McDermott played in 81 games last season, but essentially without anyone to throw him the ball.
Playing off the bench, McDermott played with primarily shooting point guards, like Aaron Brooks and E’Twaun Moore. Butler and Derrick Rose often played isolation basketball and Pau Gasol generally was the recipient of passes from Rose and Butler.
Which is why the late acquisition of Michael Carter-Williams may be more important for McDermott and the team’s offense. Though Carter-Williams isn’t a shooter, he is more the playmaker than the point guards the Bulls have had in training camp.
“He can guard multiple positions, a rookie of the year, so I think it will be exciting playing with him,” said McDermott.

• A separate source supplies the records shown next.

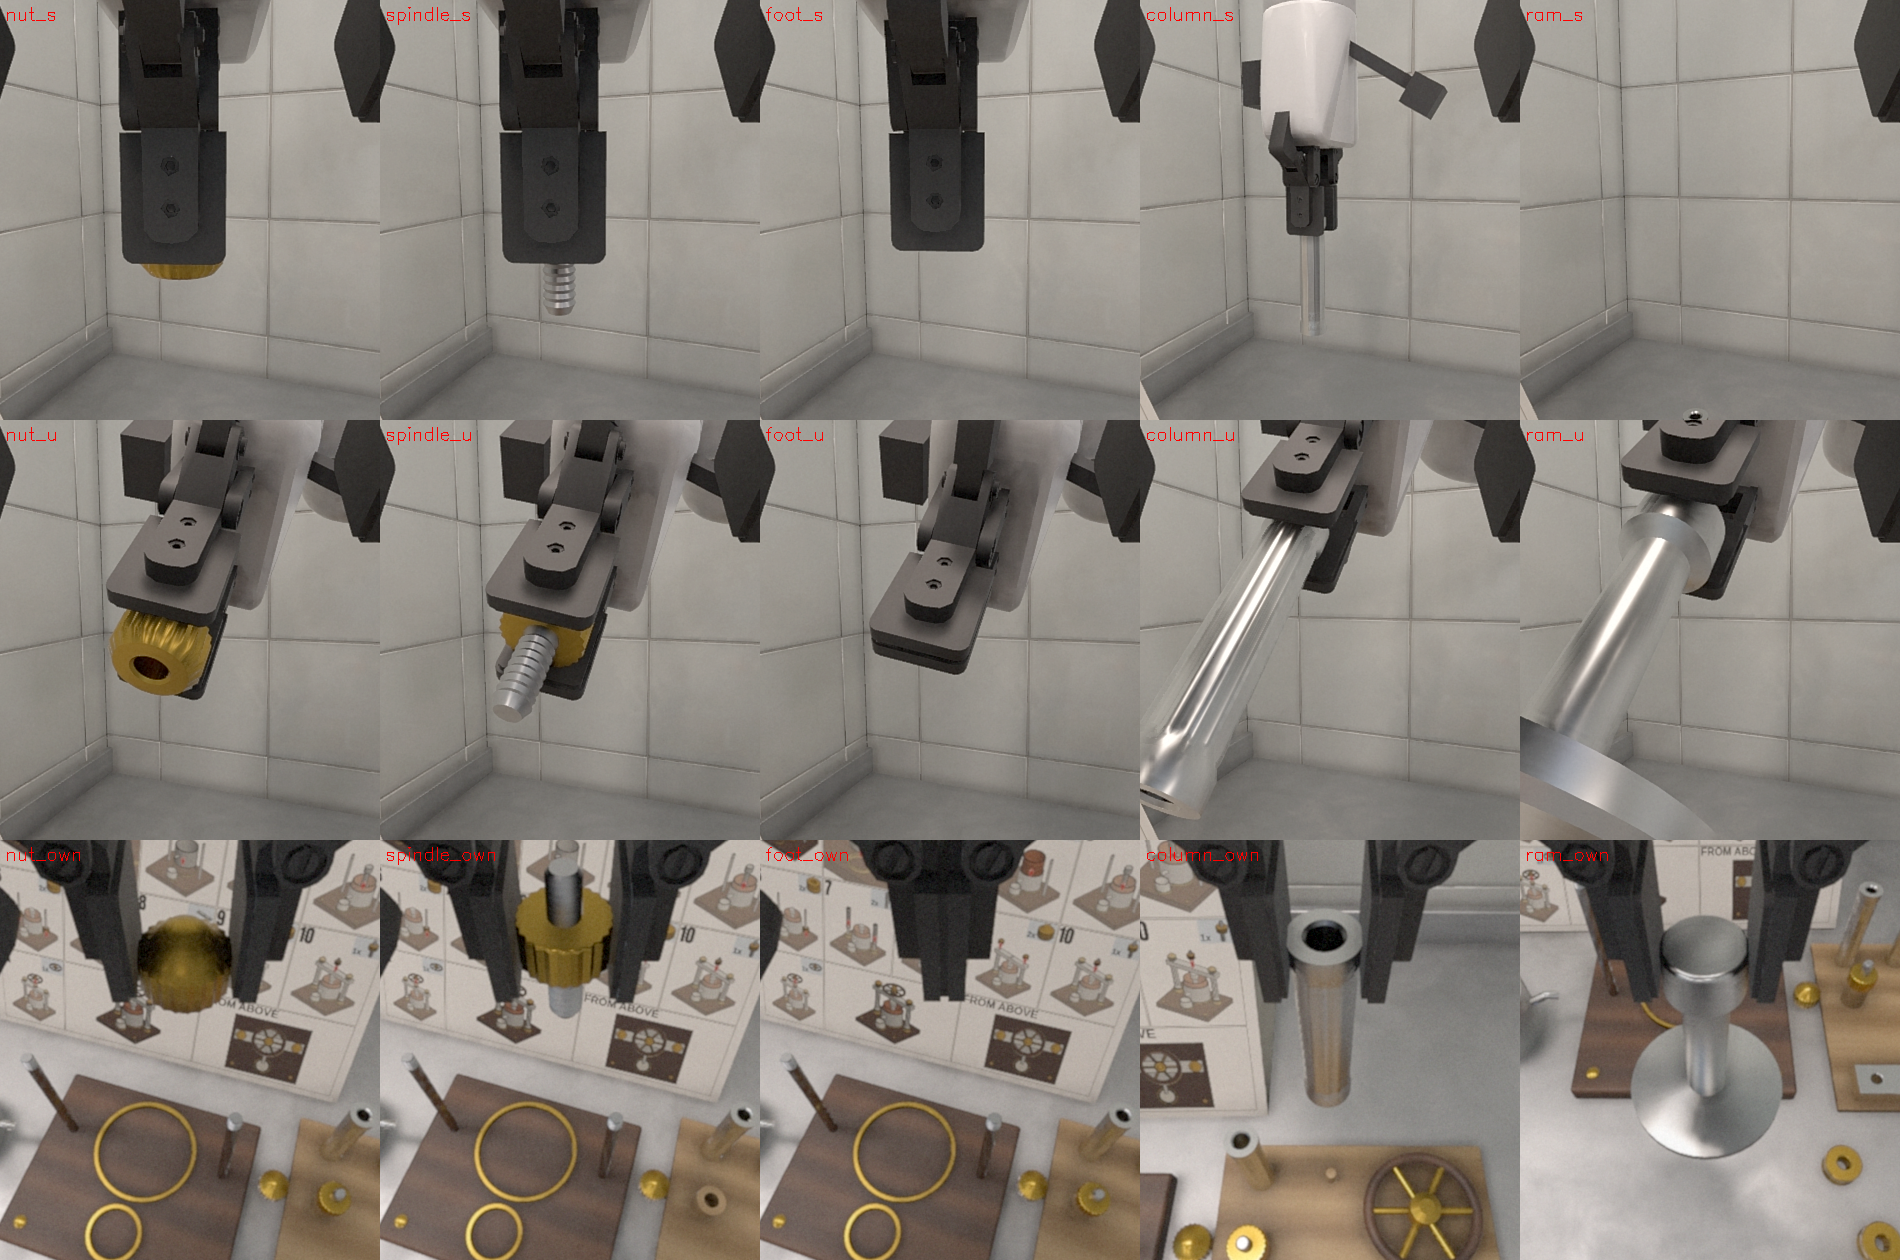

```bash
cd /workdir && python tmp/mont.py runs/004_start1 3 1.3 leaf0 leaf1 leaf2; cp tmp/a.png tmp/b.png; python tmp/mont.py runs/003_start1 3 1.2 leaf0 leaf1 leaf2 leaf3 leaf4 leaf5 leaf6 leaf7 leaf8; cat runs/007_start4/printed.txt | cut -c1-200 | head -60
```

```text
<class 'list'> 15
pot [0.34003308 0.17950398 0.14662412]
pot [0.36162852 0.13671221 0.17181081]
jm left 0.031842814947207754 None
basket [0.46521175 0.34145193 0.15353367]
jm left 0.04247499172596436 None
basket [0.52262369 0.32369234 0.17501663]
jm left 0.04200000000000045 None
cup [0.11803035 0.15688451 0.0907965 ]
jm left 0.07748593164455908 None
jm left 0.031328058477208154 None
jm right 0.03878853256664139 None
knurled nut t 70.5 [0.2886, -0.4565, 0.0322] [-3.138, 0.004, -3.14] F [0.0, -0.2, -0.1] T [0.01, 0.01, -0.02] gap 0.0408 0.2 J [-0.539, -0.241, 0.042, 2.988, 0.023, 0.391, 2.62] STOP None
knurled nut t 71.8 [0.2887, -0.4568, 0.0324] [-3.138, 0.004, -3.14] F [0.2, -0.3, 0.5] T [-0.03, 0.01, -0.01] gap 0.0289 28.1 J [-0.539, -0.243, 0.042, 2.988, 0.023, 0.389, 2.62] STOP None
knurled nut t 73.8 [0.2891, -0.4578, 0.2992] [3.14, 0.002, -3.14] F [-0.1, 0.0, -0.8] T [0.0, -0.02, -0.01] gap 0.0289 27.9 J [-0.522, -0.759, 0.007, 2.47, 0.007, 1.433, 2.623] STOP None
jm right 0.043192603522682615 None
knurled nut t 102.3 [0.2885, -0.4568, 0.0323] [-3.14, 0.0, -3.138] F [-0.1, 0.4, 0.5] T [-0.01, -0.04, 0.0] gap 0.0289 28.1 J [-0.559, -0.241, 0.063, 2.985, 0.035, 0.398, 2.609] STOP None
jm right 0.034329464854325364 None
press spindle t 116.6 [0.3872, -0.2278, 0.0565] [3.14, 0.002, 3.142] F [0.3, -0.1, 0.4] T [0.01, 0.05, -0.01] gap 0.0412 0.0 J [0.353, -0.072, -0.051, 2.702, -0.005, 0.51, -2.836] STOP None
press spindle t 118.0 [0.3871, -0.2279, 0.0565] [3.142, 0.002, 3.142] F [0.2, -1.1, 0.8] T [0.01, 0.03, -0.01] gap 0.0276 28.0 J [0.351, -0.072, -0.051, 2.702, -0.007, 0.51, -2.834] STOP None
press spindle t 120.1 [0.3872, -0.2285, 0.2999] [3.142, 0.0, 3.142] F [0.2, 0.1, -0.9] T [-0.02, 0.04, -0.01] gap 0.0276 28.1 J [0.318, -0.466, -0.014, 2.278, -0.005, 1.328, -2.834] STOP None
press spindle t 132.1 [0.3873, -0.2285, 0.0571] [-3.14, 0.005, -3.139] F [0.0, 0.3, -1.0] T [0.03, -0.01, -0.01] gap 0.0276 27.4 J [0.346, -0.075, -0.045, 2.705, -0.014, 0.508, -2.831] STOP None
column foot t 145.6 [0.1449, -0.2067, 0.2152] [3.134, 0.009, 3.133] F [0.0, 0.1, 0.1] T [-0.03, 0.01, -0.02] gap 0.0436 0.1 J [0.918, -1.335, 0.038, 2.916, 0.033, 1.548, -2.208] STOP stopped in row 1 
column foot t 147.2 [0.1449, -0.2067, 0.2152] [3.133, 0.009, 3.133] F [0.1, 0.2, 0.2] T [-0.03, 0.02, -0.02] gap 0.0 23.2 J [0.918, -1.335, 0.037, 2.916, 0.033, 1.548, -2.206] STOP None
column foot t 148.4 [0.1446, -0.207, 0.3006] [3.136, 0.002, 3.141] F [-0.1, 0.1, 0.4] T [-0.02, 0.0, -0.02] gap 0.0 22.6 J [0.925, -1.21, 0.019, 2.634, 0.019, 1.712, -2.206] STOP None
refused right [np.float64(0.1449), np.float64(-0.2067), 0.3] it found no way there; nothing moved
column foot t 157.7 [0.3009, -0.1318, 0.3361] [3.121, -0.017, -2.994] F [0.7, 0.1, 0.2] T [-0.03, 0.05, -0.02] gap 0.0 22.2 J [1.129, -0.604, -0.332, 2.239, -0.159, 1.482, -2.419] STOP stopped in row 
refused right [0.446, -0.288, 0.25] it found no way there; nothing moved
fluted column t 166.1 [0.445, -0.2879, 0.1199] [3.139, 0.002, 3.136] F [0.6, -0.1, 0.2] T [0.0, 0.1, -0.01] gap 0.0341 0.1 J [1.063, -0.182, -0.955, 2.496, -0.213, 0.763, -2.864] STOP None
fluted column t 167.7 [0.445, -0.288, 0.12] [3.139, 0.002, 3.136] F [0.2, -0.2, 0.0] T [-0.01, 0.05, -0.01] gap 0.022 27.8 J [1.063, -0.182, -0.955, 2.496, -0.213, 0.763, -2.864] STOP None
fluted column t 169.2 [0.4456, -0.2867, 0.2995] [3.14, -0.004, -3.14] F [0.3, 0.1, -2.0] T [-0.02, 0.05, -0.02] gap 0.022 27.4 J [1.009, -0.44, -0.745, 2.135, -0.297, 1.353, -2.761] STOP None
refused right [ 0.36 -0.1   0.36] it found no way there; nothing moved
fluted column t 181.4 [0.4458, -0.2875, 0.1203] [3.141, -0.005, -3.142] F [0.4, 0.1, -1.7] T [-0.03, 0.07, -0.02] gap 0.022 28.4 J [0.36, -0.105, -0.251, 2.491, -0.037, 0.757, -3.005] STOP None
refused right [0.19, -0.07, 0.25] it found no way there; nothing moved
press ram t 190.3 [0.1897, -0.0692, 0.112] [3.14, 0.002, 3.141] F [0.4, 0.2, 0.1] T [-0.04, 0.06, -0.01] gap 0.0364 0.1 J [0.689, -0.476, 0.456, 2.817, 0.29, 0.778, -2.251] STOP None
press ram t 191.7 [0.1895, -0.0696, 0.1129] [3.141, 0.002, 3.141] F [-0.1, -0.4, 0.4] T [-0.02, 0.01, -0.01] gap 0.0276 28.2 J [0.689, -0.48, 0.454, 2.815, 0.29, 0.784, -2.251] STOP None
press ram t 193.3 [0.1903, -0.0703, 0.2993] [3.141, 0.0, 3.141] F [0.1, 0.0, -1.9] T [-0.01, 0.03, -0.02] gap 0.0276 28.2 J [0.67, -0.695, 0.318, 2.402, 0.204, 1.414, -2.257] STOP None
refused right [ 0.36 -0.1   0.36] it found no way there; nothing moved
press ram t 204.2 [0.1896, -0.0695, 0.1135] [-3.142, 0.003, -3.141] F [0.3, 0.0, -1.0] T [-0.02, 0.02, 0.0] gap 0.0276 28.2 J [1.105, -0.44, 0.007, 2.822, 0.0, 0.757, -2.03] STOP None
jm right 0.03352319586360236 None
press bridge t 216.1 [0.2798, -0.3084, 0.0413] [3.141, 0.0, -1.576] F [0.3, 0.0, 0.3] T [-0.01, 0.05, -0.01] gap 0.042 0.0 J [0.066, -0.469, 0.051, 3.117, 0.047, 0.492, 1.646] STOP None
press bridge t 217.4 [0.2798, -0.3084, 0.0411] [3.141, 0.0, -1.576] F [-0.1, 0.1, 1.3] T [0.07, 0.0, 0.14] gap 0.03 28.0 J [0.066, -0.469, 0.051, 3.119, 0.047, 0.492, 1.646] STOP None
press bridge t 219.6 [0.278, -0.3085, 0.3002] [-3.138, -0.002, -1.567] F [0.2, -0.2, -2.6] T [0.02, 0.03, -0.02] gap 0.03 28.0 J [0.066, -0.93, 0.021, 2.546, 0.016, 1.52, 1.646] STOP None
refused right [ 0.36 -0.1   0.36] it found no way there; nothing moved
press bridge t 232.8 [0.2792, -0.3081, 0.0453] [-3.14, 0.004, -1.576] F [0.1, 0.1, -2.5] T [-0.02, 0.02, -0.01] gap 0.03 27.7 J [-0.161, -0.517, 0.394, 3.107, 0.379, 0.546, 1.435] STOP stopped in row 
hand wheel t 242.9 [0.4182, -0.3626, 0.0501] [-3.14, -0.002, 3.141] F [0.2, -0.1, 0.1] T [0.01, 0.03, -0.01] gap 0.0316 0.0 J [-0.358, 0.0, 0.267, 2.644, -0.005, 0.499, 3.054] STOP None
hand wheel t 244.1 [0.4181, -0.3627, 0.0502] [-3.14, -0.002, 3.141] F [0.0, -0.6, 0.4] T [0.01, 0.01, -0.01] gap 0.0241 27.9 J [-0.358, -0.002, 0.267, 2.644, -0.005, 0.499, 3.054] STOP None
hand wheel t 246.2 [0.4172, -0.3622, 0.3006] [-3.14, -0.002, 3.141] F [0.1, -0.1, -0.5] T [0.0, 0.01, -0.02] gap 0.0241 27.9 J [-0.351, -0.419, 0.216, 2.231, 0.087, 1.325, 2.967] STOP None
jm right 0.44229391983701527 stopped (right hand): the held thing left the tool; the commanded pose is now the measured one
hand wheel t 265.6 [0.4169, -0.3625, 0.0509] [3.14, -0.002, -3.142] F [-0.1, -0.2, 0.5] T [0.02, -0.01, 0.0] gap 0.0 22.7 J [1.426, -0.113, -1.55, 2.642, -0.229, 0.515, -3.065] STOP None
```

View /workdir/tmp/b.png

With Rondo, that gives the Bulls a pair of point guards who last season combined for almost 18 assists per game, Rondo leading the NBA. It should benefit a shooter like McDermott, who also can expand his game with those drives and floaters.
The question with McDermott always will be about his defense. He is aware of the regular criticism and said he’s worked hard to improve.
“Having a guy like (assistant coach) Jim Boylan around all summer has been great for me,” said McDernott. “I think he's one of the best defensive minds in the NBA. We watch film together. We all know it's not going to be perfect every night. As long as I'm in the right spots. I think the thing about this group is our communication's a lot better and everyone has each other's back and that's really helped me, too.”
Which really is the essential component of defense. Every team has poor defenders, and many top stars have been poor defenders, from Charles Barkley to Larry Bird. James Harden remains one of the league’s poorest defenders and is an MVP candidate this season. McDermott won’t score like those players. But with a defensive improvement at center in Robin Lopez and a commitment to better teamwork on the defensive end, McDermott can be effective.
Then it’s just about what he does best, making those shots.
And perhaps another in Nebraska Thursday.
The Bulls had McDermott’s first homecoming in Lincoln, Neb., last year, a preseason game with Dallas in which McDermott hit the game winner with a second left for a one-point victory.
So it’s time for a little fun first. The game will be in Creighton’s home arena. McDermott’s father, Greg, remains Creighton men’s basketball coach. The practice court at Creighton is named for Korver and the player’s lounge is named for McDermott, two of the greatest basketball stars in university history.
Korver’s career track is perhaps an advisory about making premature judgments. Korver in four seasons at Creighton was two-time Missouri Valley Player of the Year and finalist for the Wooden, Naismith and Robertson awards. McDermott was two-time Missouri Valley Player of the Year and won those three awards.
Korver started in his second and third seasons with the 76ers and then not for five years, including two with the Bulls, before becoming an All-Star for the first time at age 33. McDermott shot 41 percent his first two seasons in the NBA on threes; Korver shot 40 percent. In Korver’s third NBA season in 31 minutes per game, he averaged 11.5 points and shot 42 percent on threes on the way to what’s become an excellent career as one of the game’s premier shooters. It sometimes takes time, but it would be nice for the Bulls if this season were one of those times. Though first a bit of a pleasant distraction.
"This year I’m more looking forward to it,” said McDermott. “Last year I was a little nervous going into it after not playing my rookie year, going home right before the regular season. But this year I know what I’m getting myself into and looking forward to seeing familiar faces and getting ready for the season and having fun.”
The Bulls also will have some joy if McDermott can continue to relax and carry that positive attitude and production into the regular season. It’s a big one for him. If he can improve, it could be a big one for the team.